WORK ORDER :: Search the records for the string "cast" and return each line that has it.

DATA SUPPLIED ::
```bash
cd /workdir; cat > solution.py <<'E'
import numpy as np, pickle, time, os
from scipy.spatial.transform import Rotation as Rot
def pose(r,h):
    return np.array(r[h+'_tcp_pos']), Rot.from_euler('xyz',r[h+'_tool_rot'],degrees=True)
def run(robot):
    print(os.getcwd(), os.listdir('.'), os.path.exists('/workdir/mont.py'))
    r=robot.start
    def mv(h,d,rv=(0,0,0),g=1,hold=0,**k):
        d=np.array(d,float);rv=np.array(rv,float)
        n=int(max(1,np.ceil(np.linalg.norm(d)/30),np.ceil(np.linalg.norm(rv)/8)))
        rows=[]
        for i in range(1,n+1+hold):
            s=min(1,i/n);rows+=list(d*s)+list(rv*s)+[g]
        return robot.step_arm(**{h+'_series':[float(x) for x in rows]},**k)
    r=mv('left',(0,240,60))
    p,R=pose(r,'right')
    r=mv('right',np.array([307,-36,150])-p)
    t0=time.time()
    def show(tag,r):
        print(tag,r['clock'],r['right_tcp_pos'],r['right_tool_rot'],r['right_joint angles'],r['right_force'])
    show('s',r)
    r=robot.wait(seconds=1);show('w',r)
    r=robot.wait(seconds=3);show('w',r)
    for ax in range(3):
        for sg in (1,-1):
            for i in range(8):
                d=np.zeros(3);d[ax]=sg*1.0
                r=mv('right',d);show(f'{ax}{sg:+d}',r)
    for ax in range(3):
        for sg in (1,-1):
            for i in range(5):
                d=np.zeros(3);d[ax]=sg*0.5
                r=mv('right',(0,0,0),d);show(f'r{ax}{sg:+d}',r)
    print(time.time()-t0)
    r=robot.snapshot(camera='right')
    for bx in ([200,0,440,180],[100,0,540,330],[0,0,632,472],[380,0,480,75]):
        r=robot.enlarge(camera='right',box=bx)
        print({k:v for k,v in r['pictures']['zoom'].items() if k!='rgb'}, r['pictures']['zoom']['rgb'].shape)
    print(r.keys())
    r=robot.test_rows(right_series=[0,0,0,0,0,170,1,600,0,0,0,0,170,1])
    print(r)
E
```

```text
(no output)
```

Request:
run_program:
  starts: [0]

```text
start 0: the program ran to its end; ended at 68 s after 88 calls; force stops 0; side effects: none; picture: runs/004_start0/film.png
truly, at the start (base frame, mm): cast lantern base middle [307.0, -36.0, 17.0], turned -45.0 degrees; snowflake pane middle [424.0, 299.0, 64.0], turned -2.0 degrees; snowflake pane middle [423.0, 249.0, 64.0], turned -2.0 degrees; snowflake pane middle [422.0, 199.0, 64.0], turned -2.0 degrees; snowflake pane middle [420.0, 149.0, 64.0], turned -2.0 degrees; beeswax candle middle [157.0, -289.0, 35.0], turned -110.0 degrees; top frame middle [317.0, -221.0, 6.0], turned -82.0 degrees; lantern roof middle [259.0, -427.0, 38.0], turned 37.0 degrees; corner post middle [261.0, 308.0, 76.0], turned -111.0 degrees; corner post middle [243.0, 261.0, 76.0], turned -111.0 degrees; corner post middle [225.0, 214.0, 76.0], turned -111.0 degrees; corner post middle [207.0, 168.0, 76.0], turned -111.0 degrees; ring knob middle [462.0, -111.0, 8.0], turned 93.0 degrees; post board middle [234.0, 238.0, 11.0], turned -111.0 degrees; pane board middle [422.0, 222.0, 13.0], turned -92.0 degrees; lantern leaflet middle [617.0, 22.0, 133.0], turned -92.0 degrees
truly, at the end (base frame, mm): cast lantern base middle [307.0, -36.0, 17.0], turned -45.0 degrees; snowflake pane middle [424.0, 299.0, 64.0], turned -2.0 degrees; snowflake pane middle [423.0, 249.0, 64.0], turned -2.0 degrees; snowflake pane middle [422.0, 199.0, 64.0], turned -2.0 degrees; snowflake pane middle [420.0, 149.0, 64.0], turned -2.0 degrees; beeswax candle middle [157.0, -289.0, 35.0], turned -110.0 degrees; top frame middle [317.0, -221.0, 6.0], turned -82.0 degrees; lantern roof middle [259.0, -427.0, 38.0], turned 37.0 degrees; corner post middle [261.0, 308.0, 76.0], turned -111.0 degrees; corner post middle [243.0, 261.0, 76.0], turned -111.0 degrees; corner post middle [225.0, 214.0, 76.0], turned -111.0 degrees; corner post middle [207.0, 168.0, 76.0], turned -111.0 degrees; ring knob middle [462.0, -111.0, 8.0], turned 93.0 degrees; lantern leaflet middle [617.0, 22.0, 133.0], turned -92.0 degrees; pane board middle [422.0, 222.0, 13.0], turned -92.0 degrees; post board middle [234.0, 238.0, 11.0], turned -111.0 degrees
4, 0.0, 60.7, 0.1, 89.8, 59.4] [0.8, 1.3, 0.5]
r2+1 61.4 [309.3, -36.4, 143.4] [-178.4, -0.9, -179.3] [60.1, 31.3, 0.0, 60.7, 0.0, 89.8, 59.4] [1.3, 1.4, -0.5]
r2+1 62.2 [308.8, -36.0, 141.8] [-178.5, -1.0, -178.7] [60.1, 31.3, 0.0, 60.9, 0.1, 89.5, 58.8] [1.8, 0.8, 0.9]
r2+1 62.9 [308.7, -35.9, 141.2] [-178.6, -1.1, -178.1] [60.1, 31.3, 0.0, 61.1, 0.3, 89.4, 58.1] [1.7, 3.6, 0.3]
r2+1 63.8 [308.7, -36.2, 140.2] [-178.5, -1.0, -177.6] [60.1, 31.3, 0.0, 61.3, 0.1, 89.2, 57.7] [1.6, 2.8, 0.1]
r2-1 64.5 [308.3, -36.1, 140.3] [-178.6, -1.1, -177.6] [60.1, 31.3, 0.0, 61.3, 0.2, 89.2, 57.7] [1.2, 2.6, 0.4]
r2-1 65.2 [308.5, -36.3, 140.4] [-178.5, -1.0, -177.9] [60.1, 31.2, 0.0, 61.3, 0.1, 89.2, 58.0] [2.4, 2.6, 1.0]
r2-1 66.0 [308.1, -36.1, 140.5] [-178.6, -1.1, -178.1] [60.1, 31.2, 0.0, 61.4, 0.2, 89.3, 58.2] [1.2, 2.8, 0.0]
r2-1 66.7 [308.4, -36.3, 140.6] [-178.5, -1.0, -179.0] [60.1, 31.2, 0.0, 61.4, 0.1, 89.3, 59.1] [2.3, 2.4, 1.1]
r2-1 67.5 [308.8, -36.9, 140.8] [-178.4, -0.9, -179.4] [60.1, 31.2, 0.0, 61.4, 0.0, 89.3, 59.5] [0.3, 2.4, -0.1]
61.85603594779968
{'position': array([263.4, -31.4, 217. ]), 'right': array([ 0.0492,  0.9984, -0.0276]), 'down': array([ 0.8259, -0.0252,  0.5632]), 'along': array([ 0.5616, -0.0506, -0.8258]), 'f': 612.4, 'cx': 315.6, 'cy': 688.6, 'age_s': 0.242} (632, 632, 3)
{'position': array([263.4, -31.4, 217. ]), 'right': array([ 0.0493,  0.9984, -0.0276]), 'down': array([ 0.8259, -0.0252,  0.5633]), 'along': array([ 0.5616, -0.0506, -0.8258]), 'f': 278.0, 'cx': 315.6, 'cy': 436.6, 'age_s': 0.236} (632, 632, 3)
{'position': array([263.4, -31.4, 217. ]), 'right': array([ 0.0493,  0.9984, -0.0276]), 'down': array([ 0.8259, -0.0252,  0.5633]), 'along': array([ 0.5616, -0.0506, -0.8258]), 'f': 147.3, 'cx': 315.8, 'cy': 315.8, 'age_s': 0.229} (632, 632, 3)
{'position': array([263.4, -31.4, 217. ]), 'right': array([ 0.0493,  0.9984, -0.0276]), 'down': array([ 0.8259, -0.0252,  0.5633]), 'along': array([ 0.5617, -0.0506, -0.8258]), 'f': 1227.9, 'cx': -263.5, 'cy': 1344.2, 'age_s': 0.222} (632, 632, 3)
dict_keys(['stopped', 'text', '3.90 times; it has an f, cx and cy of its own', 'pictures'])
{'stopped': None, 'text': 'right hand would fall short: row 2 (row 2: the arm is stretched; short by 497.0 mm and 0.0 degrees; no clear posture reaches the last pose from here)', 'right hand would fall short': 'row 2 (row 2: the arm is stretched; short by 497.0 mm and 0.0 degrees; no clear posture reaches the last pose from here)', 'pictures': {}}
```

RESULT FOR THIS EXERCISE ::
truly, at the start (base frame, mm): cast lantern base middle [307.0, -36.0, 17.0], turned -45.0 degrees; snowflake pane middle [424.0, 299.0, 64.0], turned -2.0 degrees; snowflake pane middle [423.0, 249.0, 64.0], turned -2.0 degrees; snowflake pane middle [422.0, 199.0, 64.0], turned -2.0 degrees; snowflake pane middle [420.0, 149.0, 64.0], turned -2.0 degrees; beeswax candle middle [157.0, -289.0, 35.0], turned -110.0 degrees; top frame middle [317.0, -221.0, 6.0], turned -82.0 degrees; lantern roof middle [259.0, -427.0, 38.0], turned 37.0 degrees; corner post middle [261.0, 308.0, 76.0], turned -111.0 degrees; corner post middle [243.0, 261.0, 76.0], turned -111.0 degrees; corner post middle [225.0, 214.0, 76.0], turned -111.0 degrees; corner post middle [207.0, 168.0, 76.0], turned -111.0 degrees; ring knob middle [462.0, -111.0, 8.0], turned 93.0 degrees; post board middle [234.0, 238.0, 11.0], turned -111.0 degrees; pane board middle [422.0, 222.0, 13.0], turned -92.0 degrees; lantern leaflet middle [617.0, 22.0, 133.0], turned -92.0 degrees
truly, at the end (base frame, mm): cast lantern base middle [307.0, -36.0, 17.0], turned -45.0 degrees; snowflake pane middle [424.0, 299.0, 64.0], turned -2.0 degrees; snowflake pane middle [423.0, 249.0, 64.0], turned -2.0 degrees; snowflake pane middle [422.0, 199.0, 64.0], turned -2.0 degrees; snowflake pane middle [420.0, 149.0, 64.0], turned -2.0 degrees; beeswax candle middle [157.0, -289.0, 35.0], turned -110.0 degrees; top frame middle [317.0, -221.0, 6.0], turned -82.0 degrees; lantern roof middle [259.0, -427.0, 38.0], turned 37.0 degrees; corner post middle [261.0, 308.0, 76.0], turned -111.0 degrees; corner post middle [243.0, 261.0, 76.0], turned -111.0 degrees; corner post middle [225.0, 214.0, 76.0], turned -111.0 degrees; corner post middle [207.0, 168.0, 76.0], turned -111.0 degrees; ring knob middle [462.0, -111.0, 8.0], turned 93.0 degrees; lantern leaflet middle [617.0, 22.0, 133.0], turned -92.0 degrees; pane board middle [422.0, 222.0, 13.0], turned -92.0 degrees; post board middle [234.0, 238.0, 11.0], turned -111.0 degrees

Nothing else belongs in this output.